Nel quadro degli interventi già realizzati rientra anche la riqualificazione interna della palazzina dove vengono emessi i biglietti per gli autobus di Seta, con la realizzazione di un’area d’attesa che ha consentito anche di rimuovere il gabbiotto esterno. «Ora è necessario completare il lavoro intervenendo anche sull’esterno della palazzina – spiega la sindaca –. Stiamo ragionando su diversi luoghi e su una serie di azioni che possano migliorare l’accoglienza, il decoro e la sicurezza in una zona strategica della città».

“Piano caldo”

Un altro tema centrale affrontato durante la giornata è la preparazione alla prossima estate, dopo le temperature particolarmente elevate registrate quest’anno. «Dobbiamo iniziare subito a pensare alla prossima estate, per non farci trovare impreparati – afferma la sindaca –. Serve una sorta di “Piano caldo”, che parta dalla mappatura di tutti i luoghi disponibili e dalla valutazione della possibilità di tenere aperte alcune palestre dove offrire refrigerio alle persone che non hanno l’aria condizionata in casa».
Nel confronto è stata richiamata anche la proposta del consigliere Putzu relativa all’introduzione di un contributo per l’acquisto di ventilatori. «Non tutti possono permettersi un condizionatore – sottolinea la sindaca – e dobbiamo quindi valutare tutte le soluzioni che possano aiutare le persone più fragili ad affrontare le temperature estreme».
Il Comune ha già chiesto alla Regione Emilia-Romagna quali interventi intenda mettere in campo. «Il cambiamento climatico si percepisce ormai chiaramente e quest’anno ne abbiamo avuto una dimostrazione con temperature estremamente elevate. Dobbiamo farci trovare più preparati. Il prossimo anno molti dei cantieri attualmente aperti saranno conclusi e avremo quindi più aree a disposizione, ma sarà necessario organizzarsi anche dal punto di vista logistico: bisognerà prevedere per tempo il personale per aprire e chiudere le sedi e garantire la presenza nei luoghi individuati».

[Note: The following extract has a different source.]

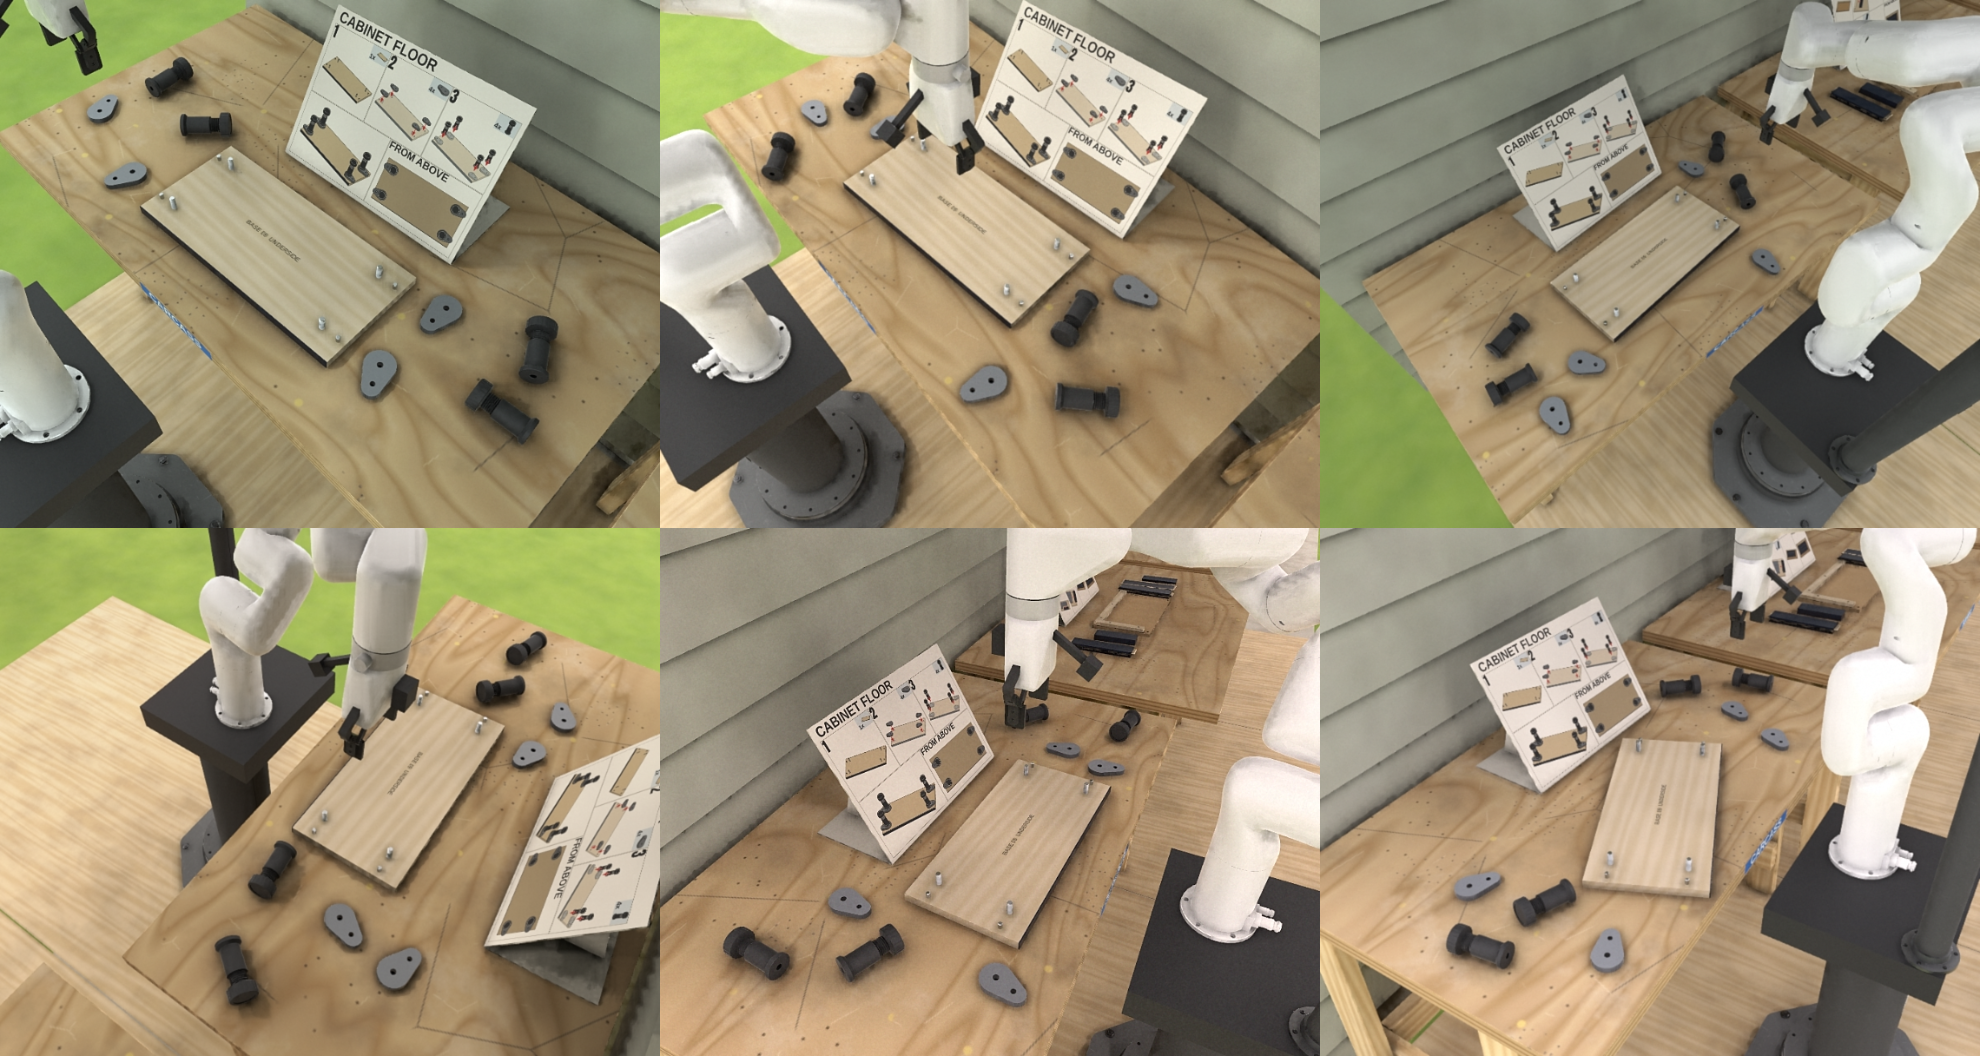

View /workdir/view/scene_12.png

«Non basta aprire una struttura e lasciare lì le persone anziane – conclude la sindaca –. Occorre attrezzarla, ad esempio con tavolini, e costruire un piano complessivo che individui luoghi adeguati verso i quali indirizzare chi ha bisogno di una pausa dal caldo estremo».
I lavori del ritiro di Giunta proseguono nel pomeriggio di oggi e continueranno sino a questa sera. Il confronto riprenderà domani per la terza e ultima giornata di lavoro.